As universidades devem oferecer um terreno fértil para a inovação e para a ciência, mas é chegado o momento de simultaneamente considerar as limitações do modelo ‘publicar ou perecer’ e começar a propor que a investigação que não é usável, poderia não existir8. Os/as investigadores/as e suas instituições necessitam encontrar maneiras de manejar melhor as tensões entre a avaliação da qualidade da investigação, o impacto acadêmico, a inteligibilidade social e a relevância pedagógica, social e científica para cumprir com nossa obrigação ética de servir ao público e enfrentar o problema existente entre a produção da investigação, seu acesso e seu potencial de usabilidade final.

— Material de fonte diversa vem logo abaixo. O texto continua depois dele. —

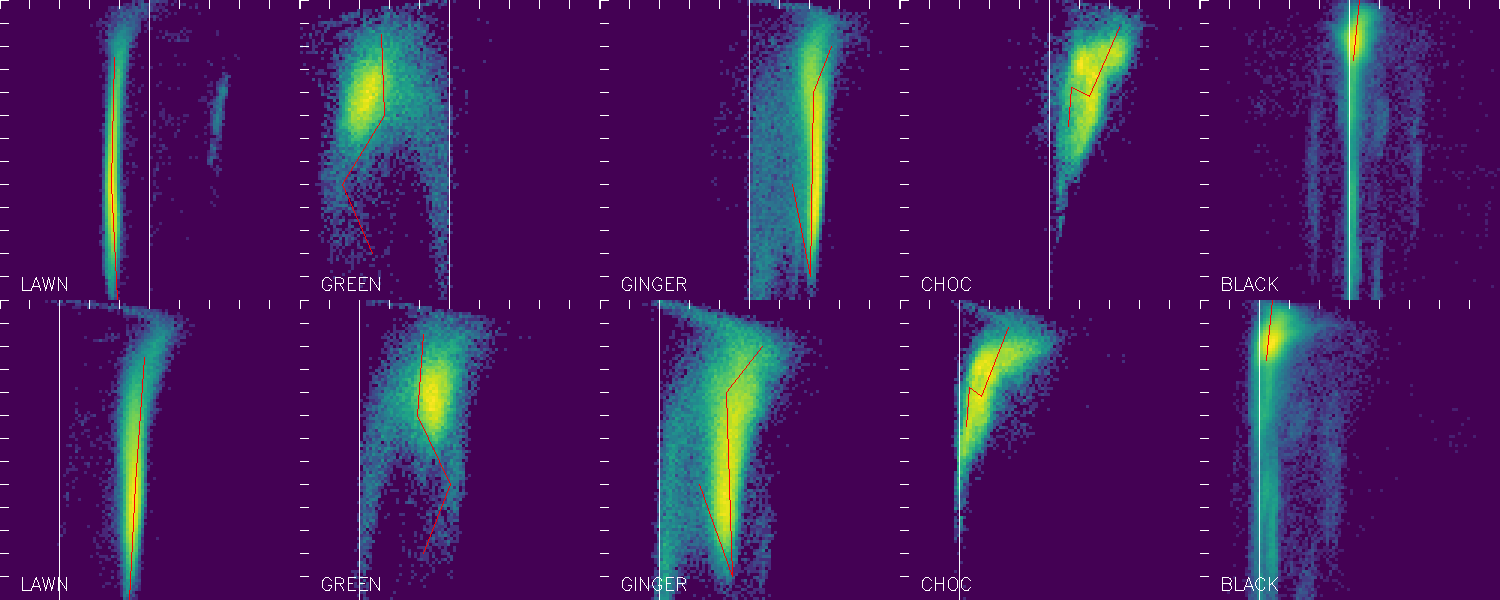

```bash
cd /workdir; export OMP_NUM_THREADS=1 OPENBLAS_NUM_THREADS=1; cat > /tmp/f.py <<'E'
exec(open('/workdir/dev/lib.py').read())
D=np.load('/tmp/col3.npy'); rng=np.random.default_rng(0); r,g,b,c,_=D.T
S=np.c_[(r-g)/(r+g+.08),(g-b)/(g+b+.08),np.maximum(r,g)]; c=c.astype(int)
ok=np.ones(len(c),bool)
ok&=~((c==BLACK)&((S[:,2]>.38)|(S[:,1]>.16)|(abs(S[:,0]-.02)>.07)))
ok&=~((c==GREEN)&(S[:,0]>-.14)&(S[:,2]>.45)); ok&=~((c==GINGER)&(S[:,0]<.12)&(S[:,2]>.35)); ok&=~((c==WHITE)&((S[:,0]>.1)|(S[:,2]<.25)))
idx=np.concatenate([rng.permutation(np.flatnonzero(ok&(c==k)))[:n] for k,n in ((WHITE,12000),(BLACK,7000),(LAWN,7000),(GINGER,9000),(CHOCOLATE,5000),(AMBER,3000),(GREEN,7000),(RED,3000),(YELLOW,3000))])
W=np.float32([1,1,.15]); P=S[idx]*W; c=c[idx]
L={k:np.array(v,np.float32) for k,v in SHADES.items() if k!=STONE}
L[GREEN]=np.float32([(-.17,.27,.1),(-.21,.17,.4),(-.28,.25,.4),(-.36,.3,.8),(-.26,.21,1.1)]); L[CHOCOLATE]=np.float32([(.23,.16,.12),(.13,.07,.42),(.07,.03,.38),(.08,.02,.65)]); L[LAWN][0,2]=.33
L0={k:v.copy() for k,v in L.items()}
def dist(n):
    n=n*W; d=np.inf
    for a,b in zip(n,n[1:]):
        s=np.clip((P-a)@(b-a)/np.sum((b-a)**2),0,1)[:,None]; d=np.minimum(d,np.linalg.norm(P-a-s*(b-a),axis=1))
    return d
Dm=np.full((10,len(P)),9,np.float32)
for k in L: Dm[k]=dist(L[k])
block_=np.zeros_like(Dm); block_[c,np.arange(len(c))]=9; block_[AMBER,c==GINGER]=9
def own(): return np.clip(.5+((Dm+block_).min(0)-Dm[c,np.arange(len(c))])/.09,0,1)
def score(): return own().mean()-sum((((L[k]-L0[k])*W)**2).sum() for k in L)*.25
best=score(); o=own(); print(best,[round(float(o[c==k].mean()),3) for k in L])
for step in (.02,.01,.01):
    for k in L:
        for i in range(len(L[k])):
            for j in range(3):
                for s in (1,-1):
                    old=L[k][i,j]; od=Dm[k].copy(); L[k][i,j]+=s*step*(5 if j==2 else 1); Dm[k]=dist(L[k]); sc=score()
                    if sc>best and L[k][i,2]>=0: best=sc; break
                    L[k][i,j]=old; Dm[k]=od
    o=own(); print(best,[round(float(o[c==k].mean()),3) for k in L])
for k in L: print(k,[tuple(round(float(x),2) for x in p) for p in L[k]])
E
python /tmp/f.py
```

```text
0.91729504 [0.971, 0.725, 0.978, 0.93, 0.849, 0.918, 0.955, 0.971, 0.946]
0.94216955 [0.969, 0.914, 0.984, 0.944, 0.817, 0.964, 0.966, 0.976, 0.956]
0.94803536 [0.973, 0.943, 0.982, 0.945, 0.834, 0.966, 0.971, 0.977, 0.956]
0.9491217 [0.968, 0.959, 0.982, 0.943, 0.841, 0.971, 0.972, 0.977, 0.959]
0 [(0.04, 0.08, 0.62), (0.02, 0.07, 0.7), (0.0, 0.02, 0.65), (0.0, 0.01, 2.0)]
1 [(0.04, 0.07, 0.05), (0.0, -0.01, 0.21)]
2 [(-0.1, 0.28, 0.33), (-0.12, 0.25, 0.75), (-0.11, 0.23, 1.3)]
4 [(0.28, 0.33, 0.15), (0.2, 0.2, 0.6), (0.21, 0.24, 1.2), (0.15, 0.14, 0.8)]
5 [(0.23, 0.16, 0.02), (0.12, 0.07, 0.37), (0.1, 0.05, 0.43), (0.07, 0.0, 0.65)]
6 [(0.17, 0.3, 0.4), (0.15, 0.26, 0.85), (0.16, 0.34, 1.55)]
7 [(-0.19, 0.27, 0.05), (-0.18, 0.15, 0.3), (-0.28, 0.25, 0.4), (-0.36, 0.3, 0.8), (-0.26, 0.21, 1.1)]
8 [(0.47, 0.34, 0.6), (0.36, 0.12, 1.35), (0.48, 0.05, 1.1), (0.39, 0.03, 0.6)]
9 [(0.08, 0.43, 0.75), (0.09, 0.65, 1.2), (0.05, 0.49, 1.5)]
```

Como cientistas sociais também devemos confrontar a sensação de comodidade de incentivos simplistas que o sistema atual oferece. O modelo simplista de avaliar as pesquisas, pesquisadores e programas de maneira indireta (onde é depositado o produto final) não diferencia entre publicar artigos cuja melhor contribuição é repetir o que já se sabe e que concluem com a habitual afirmação de que “é necessário mais investigações” daqueles trabalhos que geram novos conhecimentos e que eventualmente poderiam aportar valor ao campo científico, ajudar profissionais a melhorarem suas práticas ou proporcionar evidência rigorosa a famílias, comunidades e formuladore/as de políticas.
Poderemos avançar nesse sentido se ampliarmos nossos debates sobre avaliação da pesquisa, analisando mais cuidadosamente as perguntas que fazemos sobre a responsabilidade, a relevância e o impacto potencial das investigações. Programas no campo da educação necessitam evitar soluções simplistas que terminem produzindo mais e importando menos e participar de uma reflexão sobre a usabilidade das nossas agendas de investigação mediante a formulação de perguntas: para quem e para que fim?